Should you open your own business?

These questions were answered during the Louisiana Small Business Development Center’s restaurateur workshop June 23 at Cohab in downtown Shreveport. The two-part seminar featured Dianne Sclafani, business consultant and restaurant specialist with the LSBDC’s Greater New Orleans Region.

Sclafani uses her extensive food business experience in consulting and training restaurant owners, chefs, food manufacturers and wholesale and retail food sales vendors.

“I come from a long family of restaurateurs,” she said. “When they did theirs it was tough back then but they didn’t need all of the things that are required to start a new restaurant.”

Sclafani’s grandfather Pete J. Sclafani Sr. opened Restaurant Sclafani Inc. in 1945 in New Orleans’s Mid City.
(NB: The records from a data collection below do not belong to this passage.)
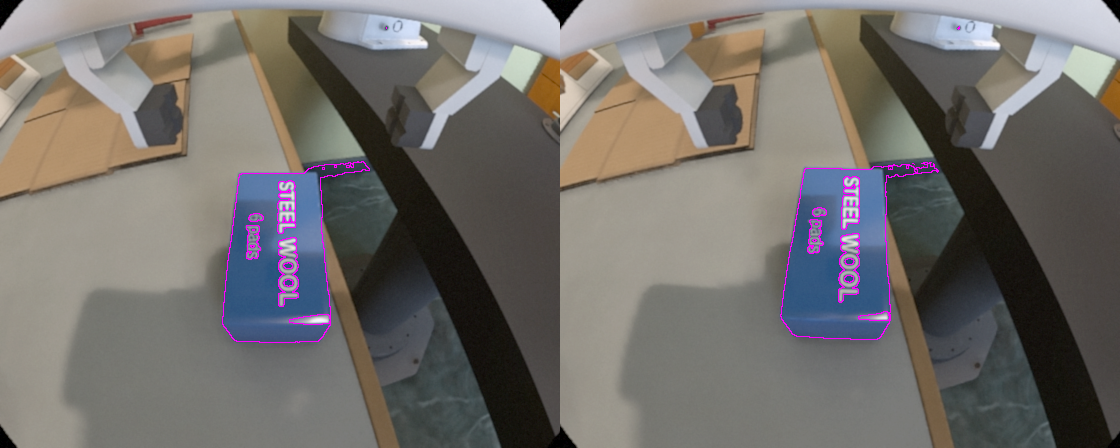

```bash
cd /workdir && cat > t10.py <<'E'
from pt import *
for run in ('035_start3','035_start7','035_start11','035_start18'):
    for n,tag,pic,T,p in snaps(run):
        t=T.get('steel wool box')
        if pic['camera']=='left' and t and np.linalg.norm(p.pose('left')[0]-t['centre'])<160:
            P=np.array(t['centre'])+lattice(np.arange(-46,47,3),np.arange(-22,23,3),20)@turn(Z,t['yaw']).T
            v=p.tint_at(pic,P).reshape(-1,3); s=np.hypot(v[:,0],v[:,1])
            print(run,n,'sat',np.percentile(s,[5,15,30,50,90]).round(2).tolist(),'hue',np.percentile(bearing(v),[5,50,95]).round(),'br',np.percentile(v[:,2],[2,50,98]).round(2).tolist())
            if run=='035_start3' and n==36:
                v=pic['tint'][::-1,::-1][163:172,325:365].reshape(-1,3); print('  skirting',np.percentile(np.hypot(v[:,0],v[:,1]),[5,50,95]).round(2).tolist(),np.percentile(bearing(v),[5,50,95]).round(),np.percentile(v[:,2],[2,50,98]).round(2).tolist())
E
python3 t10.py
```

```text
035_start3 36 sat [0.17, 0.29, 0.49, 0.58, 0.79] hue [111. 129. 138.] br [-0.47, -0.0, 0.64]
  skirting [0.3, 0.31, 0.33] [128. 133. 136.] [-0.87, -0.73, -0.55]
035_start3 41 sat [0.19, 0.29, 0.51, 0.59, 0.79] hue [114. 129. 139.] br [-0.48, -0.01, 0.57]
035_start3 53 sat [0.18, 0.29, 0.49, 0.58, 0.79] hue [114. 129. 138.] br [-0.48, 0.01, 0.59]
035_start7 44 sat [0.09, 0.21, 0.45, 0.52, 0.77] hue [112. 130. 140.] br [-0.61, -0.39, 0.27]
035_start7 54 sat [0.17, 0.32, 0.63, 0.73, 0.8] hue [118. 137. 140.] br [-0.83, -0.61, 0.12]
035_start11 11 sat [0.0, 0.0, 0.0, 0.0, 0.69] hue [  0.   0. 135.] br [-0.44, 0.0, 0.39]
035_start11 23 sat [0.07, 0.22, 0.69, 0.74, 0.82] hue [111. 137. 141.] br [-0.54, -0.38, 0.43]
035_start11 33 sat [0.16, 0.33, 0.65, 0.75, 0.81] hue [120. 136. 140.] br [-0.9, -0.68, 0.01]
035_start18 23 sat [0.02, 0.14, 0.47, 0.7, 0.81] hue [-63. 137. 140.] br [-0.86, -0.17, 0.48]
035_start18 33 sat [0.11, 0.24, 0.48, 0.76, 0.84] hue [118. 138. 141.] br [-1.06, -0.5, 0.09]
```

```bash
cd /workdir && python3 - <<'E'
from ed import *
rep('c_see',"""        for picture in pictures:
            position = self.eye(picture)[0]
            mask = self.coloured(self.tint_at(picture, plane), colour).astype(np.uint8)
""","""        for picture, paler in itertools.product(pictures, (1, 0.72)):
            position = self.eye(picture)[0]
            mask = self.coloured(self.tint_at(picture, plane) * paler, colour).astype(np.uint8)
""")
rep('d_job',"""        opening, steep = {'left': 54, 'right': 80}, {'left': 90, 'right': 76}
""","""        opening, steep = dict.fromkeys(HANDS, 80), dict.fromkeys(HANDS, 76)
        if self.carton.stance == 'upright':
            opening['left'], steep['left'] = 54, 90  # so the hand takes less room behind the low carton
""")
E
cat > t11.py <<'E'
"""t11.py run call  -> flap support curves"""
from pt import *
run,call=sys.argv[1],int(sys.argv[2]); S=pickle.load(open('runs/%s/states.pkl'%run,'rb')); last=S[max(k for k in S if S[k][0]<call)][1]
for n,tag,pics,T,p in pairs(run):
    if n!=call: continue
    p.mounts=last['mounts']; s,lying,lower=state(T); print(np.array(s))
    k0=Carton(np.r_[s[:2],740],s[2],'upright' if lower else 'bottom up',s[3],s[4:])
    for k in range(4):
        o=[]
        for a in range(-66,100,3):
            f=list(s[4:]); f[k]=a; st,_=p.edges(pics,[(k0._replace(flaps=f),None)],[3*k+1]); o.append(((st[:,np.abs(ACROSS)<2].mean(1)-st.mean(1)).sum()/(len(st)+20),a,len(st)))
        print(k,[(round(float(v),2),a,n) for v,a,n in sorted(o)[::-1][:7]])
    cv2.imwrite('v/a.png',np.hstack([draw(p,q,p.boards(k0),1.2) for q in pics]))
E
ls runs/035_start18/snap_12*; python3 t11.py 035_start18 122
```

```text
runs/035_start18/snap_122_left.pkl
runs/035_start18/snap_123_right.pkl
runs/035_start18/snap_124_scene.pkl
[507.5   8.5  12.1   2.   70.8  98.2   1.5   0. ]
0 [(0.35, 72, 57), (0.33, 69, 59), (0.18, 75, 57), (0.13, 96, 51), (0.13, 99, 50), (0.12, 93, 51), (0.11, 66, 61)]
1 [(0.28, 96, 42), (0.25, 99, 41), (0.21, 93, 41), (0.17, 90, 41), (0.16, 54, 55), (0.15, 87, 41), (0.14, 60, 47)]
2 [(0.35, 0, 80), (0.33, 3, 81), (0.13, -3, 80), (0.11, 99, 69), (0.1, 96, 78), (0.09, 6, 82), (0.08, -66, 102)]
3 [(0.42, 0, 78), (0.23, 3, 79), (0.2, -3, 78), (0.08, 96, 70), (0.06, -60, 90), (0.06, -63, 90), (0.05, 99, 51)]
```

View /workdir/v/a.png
In 1958, he moved the restaurant to Metairie to expand with a living space above the restaurant for Sclafani and her parents to live. She said the restaurant became her playground to learn the “ins and outs” of the restaurant business as a teenager.

Sclafani has over 25 years of professional selling in four industry sectors: culinary-skilled training, wholesale food sales, financial and retail sales.
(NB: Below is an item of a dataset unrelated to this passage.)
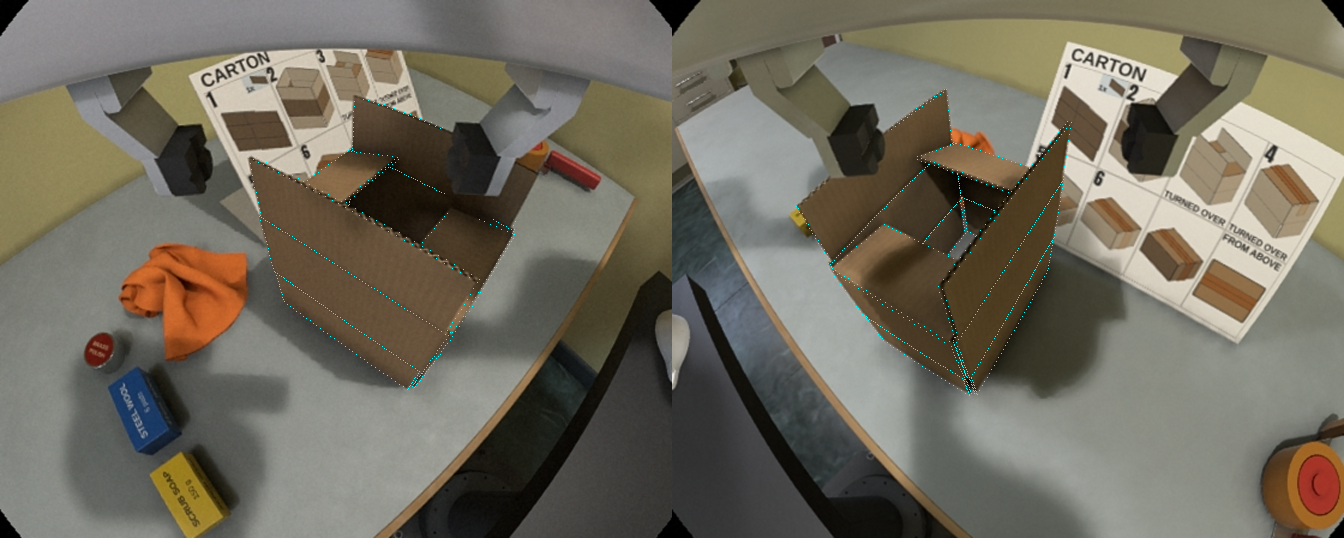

Jane Allison, project coordinator for the LSBDC, said the first thing anyone looking to start a restaurant needs to do: Visit your local health department and see what’s required.

Next thing, design a concept to try.

“That’s the beauty of the Cohab’s kitchen incubator,” Allison said. “You can actually go and try that out.”

Cookhouse@Cohab is a food business incubator located in the Red River District with a commercial kitchen available for rent to culinary entrepreneurs in Northwest Louisiana. The two-part workshop will feature the topics “Starting a Restaurant” and “Creating Foods that Sell!” Courtney Grubbs, co-owner of Aidan’s Place Granola, said she’s attending the workshops because she wants to learn as much as she can.

As a new business owner, her and her family have taken over the popular granola company that supplies to Counter Culture Frozen Yogurt throughout the state. The previous owners sold the business in January, and Grubbs said it’s important for her to keep tabs on any information she can find, including workshops like these.

“We want to see how we can grow throughout the state,” Grubbs said.

The company is primarily wholesale but does sell in Brookshire’s and other local grocery stores. Grubbs said they also take their granola to the Red River Revel, Texas Avenue Makers Fair and Farmers Market.

She said these workshops help her business.

“We are actually moving to a new location in downtown [Shreveport] soon,” she said.

“After we move, we’re rebranding our product,” she said. ”We’ve been working on new logo designs. We’re all pretty excited.”

Guests who attended the “Starting a Restaurant” seminar learned basic knowledge about why restaurants fail or succeed and the importance of understanding the business side of the restaurant.

Allison said her biggest tip when it comes to opening your own business: Crunch the numbers.

“Get your start-up costs. What all do you need to buy? Equipment? Money in reserve?” she said. “That’s the number one problem you see, particularly restaurant businesses. They want to start undercapitalized. They will have a passion for what they do, but they want to get the doors open, and they forget about the little things.”

Some of those little things include successful marketing strategies, logos and design, staff and even the paint color on the walls.

Down to the flatware, Allison said it’s important to bring it all together for a successful restaurant or business.

The second seminar, “Creating Food Products That Sell!” will focus on the opportunities, challenges and risks of marketing specialty foods.

Sclafani said education is the biggest tool out there that can help the most when it comes to deciding what products a person wants to sell.

“They really need to educate themselves,” she said.

“They try to run it as if they were putting on a family reunion. This is a business. You’ve got tot understand the background of it.”